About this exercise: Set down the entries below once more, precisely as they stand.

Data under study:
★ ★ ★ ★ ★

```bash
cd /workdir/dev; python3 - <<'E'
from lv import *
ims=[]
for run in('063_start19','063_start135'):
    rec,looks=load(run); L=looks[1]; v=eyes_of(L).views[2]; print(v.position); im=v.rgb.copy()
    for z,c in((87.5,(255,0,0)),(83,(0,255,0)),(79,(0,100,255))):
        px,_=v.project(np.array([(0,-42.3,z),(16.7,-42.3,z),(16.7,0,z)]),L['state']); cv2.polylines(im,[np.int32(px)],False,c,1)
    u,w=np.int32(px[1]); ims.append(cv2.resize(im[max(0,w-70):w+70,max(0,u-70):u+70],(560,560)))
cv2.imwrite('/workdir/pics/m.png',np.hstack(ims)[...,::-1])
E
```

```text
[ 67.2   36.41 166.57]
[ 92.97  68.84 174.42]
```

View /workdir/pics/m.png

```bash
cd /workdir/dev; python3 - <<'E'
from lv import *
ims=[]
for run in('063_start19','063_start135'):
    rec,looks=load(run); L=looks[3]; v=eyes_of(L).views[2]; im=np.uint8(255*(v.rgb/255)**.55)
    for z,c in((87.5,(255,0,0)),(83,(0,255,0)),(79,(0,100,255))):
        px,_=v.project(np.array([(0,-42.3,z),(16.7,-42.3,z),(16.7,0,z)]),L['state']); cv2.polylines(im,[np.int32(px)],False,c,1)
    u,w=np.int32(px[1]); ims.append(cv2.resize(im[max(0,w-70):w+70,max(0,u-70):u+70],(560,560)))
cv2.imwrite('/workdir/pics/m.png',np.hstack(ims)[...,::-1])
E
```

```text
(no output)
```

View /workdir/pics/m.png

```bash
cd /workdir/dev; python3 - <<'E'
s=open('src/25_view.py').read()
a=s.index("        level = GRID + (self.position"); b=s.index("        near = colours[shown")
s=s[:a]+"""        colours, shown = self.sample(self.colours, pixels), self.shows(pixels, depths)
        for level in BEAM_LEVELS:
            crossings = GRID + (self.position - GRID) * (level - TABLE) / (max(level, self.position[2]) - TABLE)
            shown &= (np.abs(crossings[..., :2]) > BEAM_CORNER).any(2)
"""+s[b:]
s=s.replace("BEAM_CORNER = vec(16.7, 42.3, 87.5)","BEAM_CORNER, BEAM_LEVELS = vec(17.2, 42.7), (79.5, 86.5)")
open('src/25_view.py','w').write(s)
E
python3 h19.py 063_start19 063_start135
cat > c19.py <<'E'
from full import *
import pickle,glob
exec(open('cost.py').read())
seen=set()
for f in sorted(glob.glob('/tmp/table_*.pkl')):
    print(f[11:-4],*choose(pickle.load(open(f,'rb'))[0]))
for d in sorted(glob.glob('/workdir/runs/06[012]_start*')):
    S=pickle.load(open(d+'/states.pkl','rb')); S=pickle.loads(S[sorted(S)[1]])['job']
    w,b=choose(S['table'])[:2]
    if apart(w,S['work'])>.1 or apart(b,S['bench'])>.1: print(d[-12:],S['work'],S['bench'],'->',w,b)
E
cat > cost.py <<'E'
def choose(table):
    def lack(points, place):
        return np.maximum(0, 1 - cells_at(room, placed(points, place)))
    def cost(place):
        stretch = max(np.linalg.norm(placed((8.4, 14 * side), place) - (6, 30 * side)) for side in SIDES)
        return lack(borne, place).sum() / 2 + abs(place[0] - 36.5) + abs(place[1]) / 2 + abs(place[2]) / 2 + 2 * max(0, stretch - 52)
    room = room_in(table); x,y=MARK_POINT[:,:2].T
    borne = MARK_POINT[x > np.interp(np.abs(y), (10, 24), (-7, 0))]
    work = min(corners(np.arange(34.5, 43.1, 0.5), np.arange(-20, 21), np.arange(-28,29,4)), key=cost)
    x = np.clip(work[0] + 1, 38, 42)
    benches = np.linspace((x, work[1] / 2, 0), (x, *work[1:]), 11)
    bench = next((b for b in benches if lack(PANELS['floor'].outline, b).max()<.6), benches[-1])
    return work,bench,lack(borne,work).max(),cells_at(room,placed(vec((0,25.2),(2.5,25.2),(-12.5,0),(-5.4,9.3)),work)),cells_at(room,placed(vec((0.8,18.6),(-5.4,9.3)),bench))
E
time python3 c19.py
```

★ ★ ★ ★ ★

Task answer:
```bash
cd /workdir/dev; python3 - <<'E'
from lv import *
ims=[]
for run in('063_start19','063_start135'):
    rec,looks=load(run); L=looks[1]; v=eyes_of(L).views[2]; print(v.position); im=v.rgb.copy()
    for z,c in((87.5,(255,0,0)),(83,(0,255,0)),(79,(0,100,255))):
        px,_=v.project(np.array([(0,-42.3,z),(16.7,-42.3,z),(16.7,0,z)]),L['state']); cv2.polylines(im,[np.int32(px)],False,c,1)
    u,w=np.int32(px[1]); ims.append(cv2.resize(im[max(0,w-70):w+70,max(0,u-70):u+70],(560,560)))
cv2.imwrite('/workdir/pics/m.png',np.hstack(ims)[...,::-1])
E
```

```text
[ 67.2   36.41 166.57]
[ 92.97  68.84 174.42]
```

View /workdir/pics/m.png

```bash
cd /workdir/dev; python3 - <<'E'
from lv import *
ims=[]
for run in('063_start19','063_start135'):
    rec,looks=load(run); L=looks[3]; v=eyes_of(L).views[2]; im=np.uint8(255*(v.rgb/255)**.55)
    for z,c in((87.5,(255,0,0)),(83,(0,255,0)),(79,(0,100,255))):
        px,_=v.project(np.array([(0,-42.3,z),(16.7,-42.3,z),(16.7,0,z)]),L['state']); cv2.polylines(im,[np.int32(px)],False,c,1)
    u,w=np.int32(px[1]); ims.append(cv2.resize(im[max(0,w-70):w+70,max(0,u-70):u+70],(560,560)))
cv2.imwrite('/workdir/pics/m.png',np.hstack(ims)[...,::-1])
E
```

```text
(no output)
```

View /workdir/pics/m.png

```bash
cd /workdir/dev; python3 - <<'E'
s=open('src/25_view.py').read()
a=s.index("        level = GRID + (self.position"); b=s.index("        near = colours[shown")
s=s[:a]+"""        colours, shown = self.sample(self.colours, pixels), self.shows(pixels, depths)
        for level in BEAM_LEVELS:
            crossings = GRID + (self.position - GRID) * (level - TABLE) / (max(level, self.position[2]) - TABLE)
            shown &= (np.abs(crossings[..., :2]) > BEAM_CORNER).any(2)
"""+s[b:]
s=s.replace("BEAM_CORNER = vec(16.7, 42.3, 87.5)","BEAM_CORNER, BEAM_LEVELS = vec(17.2, 42.7), (79.5, 86.5)")
open('src/25_view.py','w').write(s)
E
python3 h19.py 063_start19 063_start135
cat > c19.py <<'E'
from full import *
import pickle,glob
exec(open('cost.py').read())
seen=set()
for f in sorted(glob.glob('/tmp/table_*.pkl')):
    print(f[11:-4],*choose(pickle.load(open(f,'rb'))[0]))
for d in sorted(glob.glob('/workdir/runs/06[012]_start*')):
    S=pickle.load(open(d+'/states.pkl','rb')); S=pickle.loads(S[sorted(S)[1]])['job']
    w,b=choose(S['table'])[:2]
    if apart(w,S['work'])>.1 or apart(b,S['bench'])>.1: print(d[-12:],S['work'],S['bench'],'->',w,b)
E
cat > cost.py <<'E'
def choose(table):
    def lack(points, place):
        return np.maximum(0, 1 - cells_at(room, placed(points, place)))
    def cost(place):
        stretch = max(np.linalg.norm(placed((8.4, 14 * side), place) - (6, 30 * side)) for side in SIDES)
        return lack(borne, place).sum() / 2 + abs(place[0] - 36.5) + abs(place[1]) / 2 + abs(place[2]) / 2 + 2 * max(0, stretch - 52)
    room = room_in(table); x,y=MARK_POINT[:,:2].T
    borne = MARK_POINT[x > np.interp(np.abs(y), (10, 24), (-7, 0))]
    work = min(corners(np.arange(34.5, 43.1, 0.5), np.arange(-20, 21), np.arange(-28,29,4)), key=cost)
    x = np.clip(work[0] + 1, 38, 42)
    benches = np.linspace((x, work[1] / 2, 0), (x, *work[1:]), 11)
    bench = next((b for b in benches if lack(PANELS['floor'].outline, b).max()<.6), benches[-1])
    return work,bench,lack(borne,work).max(),cells_at(room,placed(vec((0,25.2),(2.5,25.2),(-12.5,0),(-5.4,9.3)),work)),cells_at(room,placed(vec((0.8,18.6),(-5.4,9.3)),bench))
E
time python3 c19.py
```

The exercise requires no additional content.